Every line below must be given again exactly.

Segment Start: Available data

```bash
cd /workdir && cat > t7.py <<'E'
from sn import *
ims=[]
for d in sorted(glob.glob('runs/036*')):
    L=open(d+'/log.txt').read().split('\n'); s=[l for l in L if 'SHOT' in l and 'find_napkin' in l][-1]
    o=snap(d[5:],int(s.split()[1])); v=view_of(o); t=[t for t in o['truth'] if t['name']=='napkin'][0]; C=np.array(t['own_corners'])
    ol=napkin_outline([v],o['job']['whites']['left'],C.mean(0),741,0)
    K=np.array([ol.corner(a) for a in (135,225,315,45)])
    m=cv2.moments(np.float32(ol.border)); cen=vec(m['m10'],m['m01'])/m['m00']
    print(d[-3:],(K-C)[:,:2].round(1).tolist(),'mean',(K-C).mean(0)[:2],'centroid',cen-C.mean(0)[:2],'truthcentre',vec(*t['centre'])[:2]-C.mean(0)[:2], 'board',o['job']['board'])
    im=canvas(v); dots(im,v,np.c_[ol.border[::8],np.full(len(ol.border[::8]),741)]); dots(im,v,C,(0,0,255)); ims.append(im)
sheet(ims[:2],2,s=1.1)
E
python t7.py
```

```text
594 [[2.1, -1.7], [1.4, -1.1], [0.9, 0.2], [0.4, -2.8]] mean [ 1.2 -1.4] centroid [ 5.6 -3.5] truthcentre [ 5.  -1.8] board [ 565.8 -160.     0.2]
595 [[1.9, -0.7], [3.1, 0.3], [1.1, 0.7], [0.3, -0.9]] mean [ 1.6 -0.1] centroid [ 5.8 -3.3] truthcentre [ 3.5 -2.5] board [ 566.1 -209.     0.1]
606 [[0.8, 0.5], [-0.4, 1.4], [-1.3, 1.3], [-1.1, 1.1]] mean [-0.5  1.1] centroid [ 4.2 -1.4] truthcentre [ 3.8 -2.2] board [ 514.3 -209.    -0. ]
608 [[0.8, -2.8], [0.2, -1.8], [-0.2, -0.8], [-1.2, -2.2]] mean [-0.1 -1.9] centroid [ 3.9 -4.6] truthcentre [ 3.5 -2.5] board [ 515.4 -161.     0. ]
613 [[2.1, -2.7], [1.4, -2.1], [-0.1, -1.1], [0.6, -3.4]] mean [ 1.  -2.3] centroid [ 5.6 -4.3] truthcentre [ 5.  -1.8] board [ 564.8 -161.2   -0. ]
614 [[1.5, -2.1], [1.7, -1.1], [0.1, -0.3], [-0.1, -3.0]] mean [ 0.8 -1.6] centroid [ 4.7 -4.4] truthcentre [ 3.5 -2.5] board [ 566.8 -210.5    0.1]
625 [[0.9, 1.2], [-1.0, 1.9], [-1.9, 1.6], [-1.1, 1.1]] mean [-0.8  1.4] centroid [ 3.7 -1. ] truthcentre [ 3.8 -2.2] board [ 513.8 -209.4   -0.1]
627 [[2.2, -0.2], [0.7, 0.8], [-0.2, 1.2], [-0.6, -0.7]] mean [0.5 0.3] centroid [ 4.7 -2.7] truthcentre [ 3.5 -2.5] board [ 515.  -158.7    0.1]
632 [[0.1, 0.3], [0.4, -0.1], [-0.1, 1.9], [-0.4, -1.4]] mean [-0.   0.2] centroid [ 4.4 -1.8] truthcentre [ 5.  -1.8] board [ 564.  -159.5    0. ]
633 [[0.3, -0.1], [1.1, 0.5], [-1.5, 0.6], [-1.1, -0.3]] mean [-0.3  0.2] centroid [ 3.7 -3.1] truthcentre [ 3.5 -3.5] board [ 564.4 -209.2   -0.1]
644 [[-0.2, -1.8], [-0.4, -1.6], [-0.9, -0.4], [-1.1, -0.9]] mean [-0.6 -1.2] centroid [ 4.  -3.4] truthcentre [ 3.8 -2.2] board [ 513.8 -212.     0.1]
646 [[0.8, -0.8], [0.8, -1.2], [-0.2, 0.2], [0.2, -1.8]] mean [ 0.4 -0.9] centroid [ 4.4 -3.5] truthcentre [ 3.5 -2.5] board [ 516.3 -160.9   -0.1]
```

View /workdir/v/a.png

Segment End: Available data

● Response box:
```bash
cd /workdir && cat > t7.py <<'E'
from sn import *
ims=[]
for d in sorted(glob.glob('runs/036*')):
    L=open(d+'/log.txt').read().split('\n'); s=[l for l in L if 'SHOT' in l and 'find_napkin' in l][-1]
    o=snap(d[5:],int(s.split()[1])); v=view_of(o); t=[t for t in o['truth'] if t['name']=='napkin'][0]; C=np.array(t['own_corners'])
    ol=napkin_outline([v],o['job']['whites']['left'],C.mean(0),741,0)
    K=np.array([ol.corner(a) for a in (135,225,315,45)])
    m=cv2.moments(np.float32(ol.border)); cen=vec(m['m10'],m['m01'])/m['m00']
    print(d[-3:],(K-C)[:,:2].round(1).tolist(),'mean',(K-C).mean(0)[:2],'centroid',cen-C.mean(0)[:2],'truthcentre',vec(*t['centre'])[:2]-C.mean(0)[:2], 'board',o['job']['board'])
    im=canvas(v); dots(im,v,np.c_[ol.border[::8],np.full(len(ol.border[::8]),741)]); dots(im,v,C,(0,0,255)); ims.append(im)
sheet(ims[:2],2,s=1.1)
E
python t7.py
```

```text
594 [[2.1, -1.7], [1.4, -1.1], [0.9, 0.2], [0.4, -2.8]] mean [ 1.2 -1.4] centroid [ 5.6 -3.5] truthcentre [ 5.  -1.8] board [ 565.8 -160.     0.2]
595 [[1.9, -0.7], [3.1, 0.3], [1.1, 0.7], [0.3, -0.9]] mean [ 1.6 -0.1] centroid [ 5.8 -3.3] truthcentre [ 3.5 -2.5] board [ 566.1 -209.     0.1]
606 [[0.8, 0.5], [-0.4, 1.4], [-1.3, 1.3], [-1.1, 1.1]] mean [-0.5  1.1] centroid [ 4.2 -1.4] truthcentre [ 3.8 -2.2] board [ 514.3 -209.    -0. ]
608 [[0.8, -2.8], [0.2, -1.8], [-0.2, -0.8], [-1.2, -2.2]] mean [-0.1 -1.9] centroid [ 3.9 -4.6] truthcentre [ 3.5 -2.5] board [ 515.4 -161.     0. ]
613 [[2.1, -2.7], [1.4, -2.1], [-0.1, -1.1], [0.6, -3.4]] mean [ 1.  -2.3] centroid [ 5.6 -4.3] truthcentre [ 5.  -1.8] board [ 564.8 -161.2   -0. ]
614 [[1.5, -2.1], [1.7, -1.1], [0.1, -0.3], [-0.1, -3.0]] mean [ 0.8 -1.6] centroid [ 4.7 -4.4] truthcentre [ 3.5 -2.5] board [ 566.8 -210.5    0.1]
625 [[0.9, 1.2], [-1.0, 1.9], [-1.9, 1.6], [-1.1, 1.1]] mean [-0.8  1.4] centroid [ 3.7 -1. ] truthcentre [ 3.8 -2.2] board [ 513.8 -209.4   -0.1]
627 [[2.2, -0.2], [0.7, 0.8], [-0.2, 1.2], [-0.6, -0.7]] mean [0.5 0.3] centroid [ 4.7 -2.7] truthcentre [ 3.5 -2.5] board [ 515.  -158.7    0.1]
632 [[0.1, 0.3], [0.4, -0.1], [-0.1, 1.9], [-0.4, -1.4]] mean [-0.   0.2] centroid [ 4.4 -1.8] truthcentre [ 5.  -1.8] board [ 564.  -159.5    0. ]
633 [[0.3, -0.1], [1.1, 0.5], [-1.5, 0.6], [-1.1, -0.3]] mean [-0.3  0.2] centroid [ 3.7 -3.1] truthcentre [ 3.5 -3.5] board [ 564.4 -209.2   -0.1]
644 [[-0.2, -1.8], [-0.4, -1.6], [-0.9, -0.4], [-1.1, -0.9]] mean [-0.6 -1.2] centroid [ 4.  -3.4] truthcentre [ 3.8 -2.2] board [ 513.8 -212.     0.1]
646 [[0.8, -0.8], [0.8, -1.2], [-0.2, 0.2], [0.2, -1.8]] mean [ 0.4 -0.9] centroid [ 4.4 -3.5] truthcentre [ 3.5 -2.5] board [ 516.3 -160.9   -0.1]
```

View /workdir/v/a.png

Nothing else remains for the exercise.